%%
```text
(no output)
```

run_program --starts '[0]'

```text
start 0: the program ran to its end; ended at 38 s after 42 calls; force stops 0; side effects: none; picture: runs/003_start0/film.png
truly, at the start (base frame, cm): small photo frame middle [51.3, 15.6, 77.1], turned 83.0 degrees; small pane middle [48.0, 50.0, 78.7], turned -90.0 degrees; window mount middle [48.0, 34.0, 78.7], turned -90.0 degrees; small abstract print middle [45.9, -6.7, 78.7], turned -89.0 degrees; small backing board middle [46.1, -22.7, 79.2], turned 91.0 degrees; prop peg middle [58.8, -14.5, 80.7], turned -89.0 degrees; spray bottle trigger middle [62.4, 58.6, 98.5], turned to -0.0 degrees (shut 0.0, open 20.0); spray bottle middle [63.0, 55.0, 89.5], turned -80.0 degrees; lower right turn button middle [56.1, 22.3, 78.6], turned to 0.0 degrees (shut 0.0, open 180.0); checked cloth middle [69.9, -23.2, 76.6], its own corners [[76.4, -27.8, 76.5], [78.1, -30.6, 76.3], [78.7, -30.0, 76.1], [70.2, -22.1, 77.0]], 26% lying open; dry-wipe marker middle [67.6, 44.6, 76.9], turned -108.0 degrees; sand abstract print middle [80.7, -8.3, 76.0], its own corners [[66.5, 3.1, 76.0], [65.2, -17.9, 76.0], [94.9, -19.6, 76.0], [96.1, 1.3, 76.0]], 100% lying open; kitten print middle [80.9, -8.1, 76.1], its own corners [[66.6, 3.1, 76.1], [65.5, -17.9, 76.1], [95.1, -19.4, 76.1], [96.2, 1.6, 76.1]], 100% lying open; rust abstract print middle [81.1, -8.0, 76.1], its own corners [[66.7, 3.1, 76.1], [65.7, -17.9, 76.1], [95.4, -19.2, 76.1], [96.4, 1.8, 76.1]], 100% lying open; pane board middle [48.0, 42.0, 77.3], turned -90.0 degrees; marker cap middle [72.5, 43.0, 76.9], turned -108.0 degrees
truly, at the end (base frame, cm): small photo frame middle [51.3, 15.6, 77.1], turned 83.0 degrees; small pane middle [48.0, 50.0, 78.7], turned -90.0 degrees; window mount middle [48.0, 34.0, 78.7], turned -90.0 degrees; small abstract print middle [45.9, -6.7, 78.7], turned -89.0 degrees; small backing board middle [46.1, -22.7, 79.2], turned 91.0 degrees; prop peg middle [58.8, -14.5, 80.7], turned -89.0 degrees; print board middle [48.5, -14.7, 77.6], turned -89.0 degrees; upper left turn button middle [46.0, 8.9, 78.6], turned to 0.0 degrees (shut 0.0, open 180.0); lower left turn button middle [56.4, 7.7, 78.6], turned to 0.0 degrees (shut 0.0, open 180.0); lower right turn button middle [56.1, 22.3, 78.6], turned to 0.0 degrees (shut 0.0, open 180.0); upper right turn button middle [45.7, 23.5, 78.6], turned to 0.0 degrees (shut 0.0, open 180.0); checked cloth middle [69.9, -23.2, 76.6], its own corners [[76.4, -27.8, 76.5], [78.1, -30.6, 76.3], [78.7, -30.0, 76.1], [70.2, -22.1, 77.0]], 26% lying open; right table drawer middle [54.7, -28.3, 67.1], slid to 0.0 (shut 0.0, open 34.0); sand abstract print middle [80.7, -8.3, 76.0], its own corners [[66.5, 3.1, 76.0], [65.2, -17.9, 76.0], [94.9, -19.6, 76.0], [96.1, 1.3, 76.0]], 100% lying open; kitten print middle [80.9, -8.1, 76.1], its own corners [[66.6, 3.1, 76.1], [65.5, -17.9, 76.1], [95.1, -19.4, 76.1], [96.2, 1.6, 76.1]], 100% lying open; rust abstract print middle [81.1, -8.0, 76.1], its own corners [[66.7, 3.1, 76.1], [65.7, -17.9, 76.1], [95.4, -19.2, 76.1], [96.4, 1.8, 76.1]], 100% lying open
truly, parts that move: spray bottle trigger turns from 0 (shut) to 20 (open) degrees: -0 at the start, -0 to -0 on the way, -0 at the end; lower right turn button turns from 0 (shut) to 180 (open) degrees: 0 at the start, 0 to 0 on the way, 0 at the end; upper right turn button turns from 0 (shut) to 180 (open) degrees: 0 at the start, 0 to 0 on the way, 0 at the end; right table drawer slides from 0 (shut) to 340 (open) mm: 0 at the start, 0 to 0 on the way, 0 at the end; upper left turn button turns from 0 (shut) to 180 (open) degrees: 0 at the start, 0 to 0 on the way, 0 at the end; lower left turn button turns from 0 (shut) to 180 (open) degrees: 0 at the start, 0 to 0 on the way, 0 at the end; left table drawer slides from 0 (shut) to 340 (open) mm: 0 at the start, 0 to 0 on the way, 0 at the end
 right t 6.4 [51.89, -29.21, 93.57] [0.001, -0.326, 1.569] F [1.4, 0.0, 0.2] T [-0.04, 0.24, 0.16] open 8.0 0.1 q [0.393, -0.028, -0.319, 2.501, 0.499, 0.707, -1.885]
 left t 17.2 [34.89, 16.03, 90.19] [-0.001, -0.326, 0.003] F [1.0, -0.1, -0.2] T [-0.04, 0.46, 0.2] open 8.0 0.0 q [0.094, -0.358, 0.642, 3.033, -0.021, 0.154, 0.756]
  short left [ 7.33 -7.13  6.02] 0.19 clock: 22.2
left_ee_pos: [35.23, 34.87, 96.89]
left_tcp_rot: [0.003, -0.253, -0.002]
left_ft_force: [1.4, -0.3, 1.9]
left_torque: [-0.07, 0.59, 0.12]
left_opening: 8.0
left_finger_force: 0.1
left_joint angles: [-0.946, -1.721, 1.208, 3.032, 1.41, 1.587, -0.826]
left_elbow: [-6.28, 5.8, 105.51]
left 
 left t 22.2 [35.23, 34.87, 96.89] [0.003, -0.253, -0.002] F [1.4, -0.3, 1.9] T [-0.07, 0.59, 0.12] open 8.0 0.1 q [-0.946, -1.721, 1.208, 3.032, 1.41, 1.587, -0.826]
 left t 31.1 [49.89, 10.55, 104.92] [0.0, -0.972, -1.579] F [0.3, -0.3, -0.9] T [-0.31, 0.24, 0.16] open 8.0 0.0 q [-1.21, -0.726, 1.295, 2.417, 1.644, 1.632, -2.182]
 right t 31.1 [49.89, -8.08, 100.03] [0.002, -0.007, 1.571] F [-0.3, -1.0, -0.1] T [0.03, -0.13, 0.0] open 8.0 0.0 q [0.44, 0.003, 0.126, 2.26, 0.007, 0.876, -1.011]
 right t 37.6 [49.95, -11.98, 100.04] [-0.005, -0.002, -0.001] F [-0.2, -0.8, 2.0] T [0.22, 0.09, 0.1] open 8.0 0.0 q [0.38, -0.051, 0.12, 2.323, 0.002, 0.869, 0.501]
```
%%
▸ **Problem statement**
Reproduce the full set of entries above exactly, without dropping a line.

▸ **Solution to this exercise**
```text
(no output)
```

run_program --starts '[0]'

```text
start 0: the program ran to its end; ended at 38 s after 42 calls; force stops 0; side effects: none; picture: runs/003_start0/film.png
truly, at the start (base frame, cm): small photo frame middle [51.3, 15.6, 77.1], turned 83.0 degrees; small pane middle [48.0, 50.0, 78.7], turned -90.0 degrees; window mount middle [48.0, 34.0, 78.7], turned -90.0 degrees; small abstract print middle [45.9, -6.7, 78.7], turned -89.0 degrees; small backing board middle [46.1, -22.7, 79.2], turned 91.0 degrees; prop peg middle [58.8, -14.5, 80.7], turned -89.0 degrees; spray bottle trigger middle [62.4, 58.6, 98.5], turned to -0.0 degrees (shut 0.0, open 20.0); spray bottle middle [63.0, 55.0, 89.5], turned -80.0 degrees; lower right turn button middle [56.1, 22.3, 78.6], turned to 0.0 degrees (shut 0.0, open 180.0); checked cloth middle [69.9, -23.2, 76.6], its own corners [[76.4, -27.8, 76.5], [78.1, -30.6, 76.3], [78.7, -30.0, 76.1], [70.2, -22.1, 77.0]], 26% lying open; dry-wipe marker middle [67.6, 44.6, 76.9], turned -108.0 degrees; sand abstract print middle [80.7, -8.3, 76.0], its own corners [[66.5, 3.1, 76.0], [65.2, -17.9, 76.0], [94.9, -19.6, 76.0], [96.1, 1.3, 76.0]], 100% lying open; kitten print middle [80.9, -8.1, 76.1], its own corners [[66.6, 3.1, 76.1], [65.5, -17.9, 76.1], [95.1, -19.4, 76.1], [96.2, 1.6, 76.1]], 100% lying open; rust abstract print middle [81.1, -8.0, 76.1], its own corners [[66.7, 3.1, 76.1], [65.7, -17.9, 76.1], [95.4, -19.2, 76.1], [96.4, 1.8, 76.1]], 100% lying open; pane board middle [48.0, 42.0, 77.3], turned -90.0 degrees; marker cap middle [72.5, 43.0, 76.9], turned -108.0 degrees
truly, at the end (base frame, cm): small photo frame middle [51.3, 15.6, 77.1], turned 83.0 degrees; small pane middle [48.0, 50.0, 78.7], turned -90.0 degrees; window mount middle [48.0, 34.0, 78.7], turned -90.0 degrees; small abstract print middle [45.9, -6.7, 78.7], turned -89.0 degrees; small backing board middle [46.1, -22.7, 79.2], turned 91.0 degrees; prop peg middle [58.8, -14.5, 80.7], turned -89.0 degrees; print board middle [48.5, -14.7, 77.6], turned -89.0 degrees; upper left turn button middle [46.0, 8.9, 78.6], turned to 0.0 degrees (shut 0.0, open 180.0); lower left turn button middle [56.4, 7.7, 78.6], turned to 0.0 degrees (shut 0.0, open 180.0); lower right turn button middle [56.1, 22.3, 78.6], turned to 0.0 degrees (shut 0.0, open 180.0); upper right turn button middle [45.7, 23.5, 78.6], turned to 0.0 degrees (shut 0.0, open 180.0); checked cloth middle [69.9, -23.2, 76.6], its own corners [[76.4, -27.8, 76.5], [78.1, -30.6, 76.3], [78.7, -30.0, 76.1], [70.2, -22.1, 77.0]], 26% lying open; right table drawer middle [54.7, -28.3, 67.1], slid to 0.0 (shut 0.0, open 34.0); sand abstract print middle [80.7, -8.3, 76.0], its own corners [[66.5, 3.1, 76.0], [65.2, -17.9, 76.0], [94.9, -19.6, 76.0], [96.1, 1.3, 76.0]], 100% lying open; kitten print middle [80.9, -8.1, 76.1], its own corners [[66.6, 3.1, 76.1], [65.5, -17.9, 76.1], [95.1, -19.4, 76.1], [96.2, 1.6, 76.1]], 100% lying open; rust abstract print middle [81.1, -8.0, 76.1], its own corners [[66.7, 3.1, 76.1], [65.7, -17.9, 76.1], [95.4, -19.2, 76.1], [96.4, 1.8, 76.1]], 100% lying open
truly, parts that move: spray bottle trigger turns from 0 (shut) to 20 (open) degrees: -0 at the start, -0 to -0 on the way, -0 at the end; lower right turn button turns from 0 (shut) to 180 (open) degrees: 0 at the start, 0 to 0 on the way, 0 at the end; upper right turn button turns from 0 (shut) to 180 (open) degrees: 0 at the start, 0 to 0 on the way, 0 at the end; right table drawer slides from 0 (shut) to 340 (open) mm: 0 at the start, 0 to 0 on the way, 0 at the end; upper left turn button turns from 0 (shut) to 180 (open) degrees: 0 at the start, 0 to 0 on the way, 0 at the end; lower left turn button turns from 0 (shut) to 180 (open) degrees: 0 at the start, 0 to 0 on the way, 0 at the end; left table drawer slides from 0 (shut) to 340 (open) mm: 0 at the start, 0 to 0 on the way, 0 at the end
 right t 6.4 [51.89, -29.21, 93.57] [0.001, -0.326, 1.569] F [1.4, 0.0, 0.2] T [-0.04, 0.24, 0.16] open 8.0 0.1 q [0.393, -0.028, -0.319, 2.501, 0.499, 0.707, -1.885]
 left t 17.2 [34.89, 16.03, 90.19] [-0.001, -0.326, 0.003] F [1.0, -0.1, -0.2] T [-0.04, 0.46, 0.2] open 8.0 0.0 q [0.094, -0.358, 0.642, 3.033, -0.021, 0.154, 0.756]
  short left [ 7.33 -7.13  6.02] 0.19 clock: 22.2
left_ee_pos: [35.23, 34.87, 96.89]
left_tcp_rot: [0.003, -0.253, -0.002]
left_ft_force: [1.4, -0.3, 1.9]
left_torque: [-0.07, 0.59, 0.12]
left_opening: 8.0
left_finger_force: 0.1
left_joint angles: [-0.946, -1.721, 1.208, 3.032, 1.41, 1.587, -0.826]
left_elbow: [-6.28, 5.8, 105.51]
left 
 left t 22.2 [35.23, 34.87, 96.89] [0.003, -0.253, -0.002] F [1.4, -0.3, 1.9] T [-0.07, 0.59, 0.12] open 8.0 0.1 q [-0.946, -1.721, 1.208, 3.032, 1.41, 1.587, -0.826]
 left t 31.1 [49.89, 10.55, 104.92] [0.0, -0.972, -1.579] F [0.3, -0.3, -0.9] T [-0.31, 0.24, 0.16] open 8.0 0.0 q [-1.21, -0.726, 1.295, 2.417, 1.644, 1.632, -2.182]
 right t 31.1 [49.89, -8.08, 100.03] [0.002, -0.007, 1.571] F [-0.3, -1.0, -0.1] T [0.03, -0.13, 0.0] open 8.0 0.0 q [0.44, 0.003, 0.126, 2.26, 0.007, 0.876, -1.011]
 right t 37.6 [49.95, -11.98, 100.04] [-0.005, -0.002, -0.001] F [-0.2, -0.8, 2.0] T [0.22, 0.09, 0.1] open 8.0 0.0 q [0.38, -0.051, 0.12, 2.323, 0.002, 0.869, 0.501]
```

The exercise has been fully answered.